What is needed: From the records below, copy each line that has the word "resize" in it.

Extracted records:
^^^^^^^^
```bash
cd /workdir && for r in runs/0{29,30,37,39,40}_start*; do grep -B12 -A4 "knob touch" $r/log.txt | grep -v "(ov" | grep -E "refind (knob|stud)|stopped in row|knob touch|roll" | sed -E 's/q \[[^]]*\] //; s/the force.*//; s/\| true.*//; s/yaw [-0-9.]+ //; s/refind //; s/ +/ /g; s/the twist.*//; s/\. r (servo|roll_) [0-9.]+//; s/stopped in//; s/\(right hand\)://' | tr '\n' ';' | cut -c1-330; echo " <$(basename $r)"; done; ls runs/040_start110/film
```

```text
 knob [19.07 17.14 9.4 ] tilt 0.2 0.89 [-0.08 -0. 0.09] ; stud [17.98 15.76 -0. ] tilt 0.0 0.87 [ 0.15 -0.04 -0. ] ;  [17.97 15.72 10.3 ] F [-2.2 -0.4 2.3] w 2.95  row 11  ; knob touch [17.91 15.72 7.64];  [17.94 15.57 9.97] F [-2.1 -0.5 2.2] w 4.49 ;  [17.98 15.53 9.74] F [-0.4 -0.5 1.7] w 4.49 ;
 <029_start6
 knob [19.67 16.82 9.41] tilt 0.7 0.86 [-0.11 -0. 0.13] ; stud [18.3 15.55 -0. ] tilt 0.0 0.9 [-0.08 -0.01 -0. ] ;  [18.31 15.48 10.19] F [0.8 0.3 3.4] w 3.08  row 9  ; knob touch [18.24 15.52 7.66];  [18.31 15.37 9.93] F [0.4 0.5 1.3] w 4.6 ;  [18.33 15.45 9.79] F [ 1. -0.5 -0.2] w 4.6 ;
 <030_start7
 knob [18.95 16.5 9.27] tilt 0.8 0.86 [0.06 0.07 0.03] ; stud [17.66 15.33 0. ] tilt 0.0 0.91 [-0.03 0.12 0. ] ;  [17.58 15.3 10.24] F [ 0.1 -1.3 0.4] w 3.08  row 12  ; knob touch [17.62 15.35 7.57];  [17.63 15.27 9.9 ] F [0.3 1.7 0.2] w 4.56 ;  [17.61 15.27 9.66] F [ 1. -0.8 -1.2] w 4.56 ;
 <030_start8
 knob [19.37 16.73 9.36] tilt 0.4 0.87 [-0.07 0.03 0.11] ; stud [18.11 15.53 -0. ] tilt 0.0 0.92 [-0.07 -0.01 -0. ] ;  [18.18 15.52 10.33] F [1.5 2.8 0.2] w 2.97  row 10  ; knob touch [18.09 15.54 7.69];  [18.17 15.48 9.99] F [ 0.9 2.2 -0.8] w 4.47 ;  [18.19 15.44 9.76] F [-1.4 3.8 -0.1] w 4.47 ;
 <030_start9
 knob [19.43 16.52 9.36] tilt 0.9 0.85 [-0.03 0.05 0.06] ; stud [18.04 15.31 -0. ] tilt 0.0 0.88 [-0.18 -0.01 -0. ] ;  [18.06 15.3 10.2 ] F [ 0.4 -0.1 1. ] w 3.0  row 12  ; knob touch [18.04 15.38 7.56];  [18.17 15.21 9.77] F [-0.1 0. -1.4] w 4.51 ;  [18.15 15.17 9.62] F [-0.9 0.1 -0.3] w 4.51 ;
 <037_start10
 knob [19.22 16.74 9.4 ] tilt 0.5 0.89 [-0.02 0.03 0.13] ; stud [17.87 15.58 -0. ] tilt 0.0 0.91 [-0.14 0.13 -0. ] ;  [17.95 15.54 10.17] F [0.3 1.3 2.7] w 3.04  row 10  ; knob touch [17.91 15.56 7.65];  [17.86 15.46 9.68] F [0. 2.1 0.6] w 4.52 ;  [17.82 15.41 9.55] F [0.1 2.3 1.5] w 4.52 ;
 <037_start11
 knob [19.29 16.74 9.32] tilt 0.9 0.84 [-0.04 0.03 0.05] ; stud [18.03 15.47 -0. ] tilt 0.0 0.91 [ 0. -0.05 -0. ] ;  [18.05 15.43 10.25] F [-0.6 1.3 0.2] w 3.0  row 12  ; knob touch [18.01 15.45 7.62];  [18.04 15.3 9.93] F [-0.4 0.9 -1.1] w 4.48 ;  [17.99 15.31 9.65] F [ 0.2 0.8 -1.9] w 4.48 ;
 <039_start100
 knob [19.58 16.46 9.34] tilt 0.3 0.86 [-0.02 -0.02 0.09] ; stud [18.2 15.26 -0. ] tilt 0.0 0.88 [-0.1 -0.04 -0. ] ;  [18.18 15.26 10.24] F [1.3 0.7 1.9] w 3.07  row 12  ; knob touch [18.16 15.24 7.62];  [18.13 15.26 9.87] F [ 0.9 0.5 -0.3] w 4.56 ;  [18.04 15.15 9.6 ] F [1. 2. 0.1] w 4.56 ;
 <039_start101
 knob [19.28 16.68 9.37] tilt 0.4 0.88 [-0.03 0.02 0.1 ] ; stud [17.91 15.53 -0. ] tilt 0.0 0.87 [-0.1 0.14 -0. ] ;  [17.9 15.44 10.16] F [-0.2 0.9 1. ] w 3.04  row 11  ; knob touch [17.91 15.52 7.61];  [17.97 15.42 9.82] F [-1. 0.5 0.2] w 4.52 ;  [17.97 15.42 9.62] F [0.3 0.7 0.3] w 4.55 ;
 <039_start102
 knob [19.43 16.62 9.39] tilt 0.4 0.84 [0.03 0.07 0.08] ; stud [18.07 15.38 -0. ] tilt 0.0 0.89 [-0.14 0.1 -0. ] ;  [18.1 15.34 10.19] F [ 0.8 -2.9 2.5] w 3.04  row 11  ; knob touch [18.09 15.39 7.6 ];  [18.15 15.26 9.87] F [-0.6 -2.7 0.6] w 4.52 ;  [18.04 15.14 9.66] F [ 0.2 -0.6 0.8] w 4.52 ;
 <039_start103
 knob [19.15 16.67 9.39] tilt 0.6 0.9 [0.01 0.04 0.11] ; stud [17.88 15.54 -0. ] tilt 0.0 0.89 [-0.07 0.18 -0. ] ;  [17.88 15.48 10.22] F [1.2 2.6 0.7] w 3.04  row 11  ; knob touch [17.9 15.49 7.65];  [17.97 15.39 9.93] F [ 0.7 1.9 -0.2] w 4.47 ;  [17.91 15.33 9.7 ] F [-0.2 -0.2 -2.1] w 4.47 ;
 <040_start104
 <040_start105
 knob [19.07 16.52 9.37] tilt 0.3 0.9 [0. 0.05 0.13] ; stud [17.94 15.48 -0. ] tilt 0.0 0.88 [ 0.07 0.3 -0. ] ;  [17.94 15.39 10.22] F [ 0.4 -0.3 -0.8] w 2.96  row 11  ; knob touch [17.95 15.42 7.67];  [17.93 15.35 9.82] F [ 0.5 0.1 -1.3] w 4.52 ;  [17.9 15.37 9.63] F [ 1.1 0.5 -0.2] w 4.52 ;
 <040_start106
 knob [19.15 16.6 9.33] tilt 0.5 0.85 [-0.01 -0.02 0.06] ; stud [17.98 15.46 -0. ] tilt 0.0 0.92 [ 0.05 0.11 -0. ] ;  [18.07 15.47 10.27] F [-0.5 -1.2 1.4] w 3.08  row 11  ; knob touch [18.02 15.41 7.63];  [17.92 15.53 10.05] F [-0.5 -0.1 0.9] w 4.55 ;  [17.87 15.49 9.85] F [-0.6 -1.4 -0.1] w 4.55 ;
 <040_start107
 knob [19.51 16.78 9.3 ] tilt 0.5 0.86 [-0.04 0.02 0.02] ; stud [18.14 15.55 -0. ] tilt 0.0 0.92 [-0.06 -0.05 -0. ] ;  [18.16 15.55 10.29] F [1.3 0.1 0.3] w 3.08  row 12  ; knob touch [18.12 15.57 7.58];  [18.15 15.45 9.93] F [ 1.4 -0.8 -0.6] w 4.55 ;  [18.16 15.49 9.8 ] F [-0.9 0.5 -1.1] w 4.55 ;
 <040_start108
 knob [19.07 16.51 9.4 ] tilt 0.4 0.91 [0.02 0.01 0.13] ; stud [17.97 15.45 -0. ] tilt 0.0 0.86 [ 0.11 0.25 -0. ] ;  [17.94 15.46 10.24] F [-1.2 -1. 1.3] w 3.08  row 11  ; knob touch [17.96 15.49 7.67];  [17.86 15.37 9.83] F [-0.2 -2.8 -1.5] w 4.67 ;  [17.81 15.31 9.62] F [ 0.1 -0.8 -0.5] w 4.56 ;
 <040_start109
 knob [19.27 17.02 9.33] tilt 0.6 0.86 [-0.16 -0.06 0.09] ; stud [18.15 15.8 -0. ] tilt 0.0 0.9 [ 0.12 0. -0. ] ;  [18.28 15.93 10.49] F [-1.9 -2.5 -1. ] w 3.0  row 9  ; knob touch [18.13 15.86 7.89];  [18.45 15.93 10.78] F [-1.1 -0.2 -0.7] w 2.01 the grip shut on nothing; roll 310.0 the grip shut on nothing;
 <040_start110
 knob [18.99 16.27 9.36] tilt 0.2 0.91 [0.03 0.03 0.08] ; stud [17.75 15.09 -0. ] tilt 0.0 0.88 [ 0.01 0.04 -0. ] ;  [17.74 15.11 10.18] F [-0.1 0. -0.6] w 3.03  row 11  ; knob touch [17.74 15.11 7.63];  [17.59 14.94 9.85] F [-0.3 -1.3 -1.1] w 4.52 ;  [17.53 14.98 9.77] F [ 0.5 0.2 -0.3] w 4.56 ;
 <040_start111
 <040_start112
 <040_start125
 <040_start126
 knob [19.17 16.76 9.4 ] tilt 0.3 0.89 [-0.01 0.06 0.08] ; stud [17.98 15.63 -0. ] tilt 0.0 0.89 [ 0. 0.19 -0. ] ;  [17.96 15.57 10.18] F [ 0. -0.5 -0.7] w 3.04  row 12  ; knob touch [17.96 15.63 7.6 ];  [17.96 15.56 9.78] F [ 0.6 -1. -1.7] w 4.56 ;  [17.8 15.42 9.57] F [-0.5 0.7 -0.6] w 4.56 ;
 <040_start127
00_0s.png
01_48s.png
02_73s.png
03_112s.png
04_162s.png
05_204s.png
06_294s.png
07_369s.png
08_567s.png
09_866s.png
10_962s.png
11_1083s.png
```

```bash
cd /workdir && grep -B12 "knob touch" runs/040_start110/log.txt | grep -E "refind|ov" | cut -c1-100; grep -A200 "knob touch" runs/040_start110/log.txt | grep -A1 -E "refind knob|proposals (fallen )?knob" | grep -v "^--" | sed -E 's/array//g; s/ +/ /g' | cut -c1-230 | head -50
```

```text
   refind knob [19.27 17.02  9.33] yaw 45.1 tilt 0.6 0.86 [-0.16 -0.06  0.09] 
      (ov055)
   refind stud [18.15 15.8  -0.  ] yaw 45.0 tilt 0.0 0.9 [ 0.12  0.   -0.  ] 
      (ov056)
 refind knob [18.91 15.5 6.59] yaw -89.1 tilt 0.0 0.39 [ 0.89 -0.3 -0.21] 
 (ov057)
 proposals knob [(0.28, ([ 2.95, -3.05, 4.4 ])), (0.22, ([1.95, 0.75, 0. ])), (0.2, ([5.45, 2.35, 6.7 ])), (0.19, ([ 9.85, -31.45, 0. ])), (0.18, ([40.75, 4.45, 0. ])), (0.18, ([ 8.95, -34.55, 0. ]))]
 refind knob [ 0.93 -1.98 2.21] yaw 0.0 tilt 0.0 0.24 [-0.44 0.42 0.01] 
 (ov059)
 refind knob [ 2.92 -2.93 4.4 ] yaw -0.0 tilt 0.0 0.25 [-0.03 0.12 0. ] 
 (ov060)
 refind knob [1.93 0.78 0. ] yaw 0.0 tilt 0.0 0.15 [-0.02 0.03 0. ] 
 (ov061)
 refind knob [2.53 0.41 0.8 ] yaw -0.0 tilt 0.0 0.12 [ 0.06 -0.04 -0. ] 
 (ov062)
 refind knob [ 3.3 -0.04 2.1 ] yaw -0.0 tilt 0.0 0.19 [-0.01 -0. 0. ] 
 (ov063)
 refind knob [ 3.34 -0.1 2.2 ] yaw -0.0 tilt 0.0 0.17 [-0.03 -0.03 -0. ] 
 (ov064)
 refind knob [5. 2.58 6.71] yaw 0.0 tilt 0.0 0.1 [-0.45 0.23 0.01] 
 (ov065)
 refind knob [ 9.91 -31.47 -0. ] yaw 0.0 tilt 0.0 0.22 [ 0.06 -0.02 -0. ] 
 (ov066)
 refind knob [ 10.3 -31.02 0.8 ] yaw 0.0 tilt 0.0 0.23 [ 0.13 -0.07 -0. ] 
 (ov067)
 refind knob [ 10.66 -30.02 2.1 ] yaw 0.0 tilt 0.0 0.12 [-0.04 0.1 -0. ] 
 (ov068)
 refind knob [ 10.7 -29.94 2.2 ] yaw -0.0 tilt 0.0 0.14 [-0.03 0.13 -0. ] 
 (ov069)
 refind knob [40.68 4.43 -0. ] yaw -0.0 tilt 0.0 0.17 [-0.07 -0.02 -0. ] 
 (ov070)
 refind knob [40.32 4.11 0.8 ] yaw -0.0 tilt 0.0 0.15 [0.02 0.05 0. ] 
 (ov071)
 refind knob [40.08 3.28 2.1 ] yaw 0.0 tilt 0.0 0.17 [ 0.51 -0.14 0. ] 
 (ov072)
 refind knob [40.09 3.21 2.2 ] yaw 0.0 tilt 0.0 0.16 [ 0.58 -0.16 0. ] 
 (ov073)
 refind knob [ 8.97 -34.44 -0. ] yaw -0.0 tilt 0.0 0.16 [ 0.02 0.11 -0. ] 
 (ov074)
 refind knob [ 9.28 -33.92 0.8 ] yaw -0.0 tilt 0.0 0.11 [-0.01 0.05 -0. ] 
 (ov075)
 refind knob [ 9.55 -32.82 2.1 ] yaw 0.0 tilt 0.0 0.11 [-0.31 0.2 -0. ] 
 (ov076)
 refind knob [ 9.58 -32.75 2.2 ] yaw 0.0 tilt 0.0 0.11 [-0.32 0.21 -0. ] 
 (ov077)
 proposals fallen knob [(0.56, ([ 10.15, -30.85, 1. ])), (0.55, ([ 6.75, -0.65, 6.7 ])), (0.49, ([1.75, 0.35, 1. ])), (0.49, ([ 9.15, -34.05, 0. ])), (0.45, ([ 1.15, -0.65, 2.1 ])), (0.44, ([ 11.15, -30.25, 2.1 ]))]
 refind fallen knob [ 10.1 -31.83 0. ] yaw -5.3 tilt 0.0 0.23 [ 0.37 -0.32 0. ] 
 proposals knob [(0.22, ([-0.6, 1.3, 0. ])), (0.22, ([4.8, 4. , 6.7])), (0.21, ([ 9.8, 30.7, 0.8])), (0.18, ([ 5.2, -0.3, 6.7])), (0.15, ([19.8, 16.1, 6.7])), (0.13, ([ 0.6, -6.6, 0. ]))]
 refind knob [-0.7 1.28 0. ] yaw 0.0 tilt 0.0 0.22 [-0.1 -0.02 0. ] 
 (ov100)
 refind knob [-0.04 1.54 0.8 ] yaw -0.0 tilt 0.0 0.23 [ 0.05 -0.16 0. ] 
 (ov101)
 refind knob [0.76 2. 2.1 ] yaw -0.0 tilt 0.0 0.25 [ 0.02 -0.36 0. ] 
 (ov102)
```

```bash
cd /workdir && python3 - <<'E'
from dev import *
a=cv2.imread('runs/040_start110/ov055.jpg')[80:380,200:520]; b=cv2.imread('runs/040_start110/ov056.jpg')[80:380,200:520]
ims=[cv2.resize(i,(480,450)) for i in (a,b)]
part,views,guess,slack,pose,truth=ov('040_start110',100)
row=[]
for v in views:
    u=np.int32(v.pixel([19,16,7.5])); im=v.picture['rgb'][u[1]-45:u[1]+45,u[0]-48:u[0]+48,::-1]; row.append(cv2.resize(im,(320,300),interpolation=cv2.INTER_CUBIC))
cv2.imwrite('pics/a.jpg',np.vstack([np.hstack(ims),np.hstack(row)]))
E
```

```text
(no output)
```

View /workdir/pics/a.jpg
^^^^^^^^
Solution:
ims=[cv2.resize(i,(480,450)) for i in (a,b)]
    u=np.int32(v.pixel([19,16,7.5])); im=v.picture['rgb'][u[1]-45:u[1]+45,u[0]-48:u[0]+48,::-1]; row.append(cv2.resize(im,(320,300),interpolation=cv2.INTER_CUBIC))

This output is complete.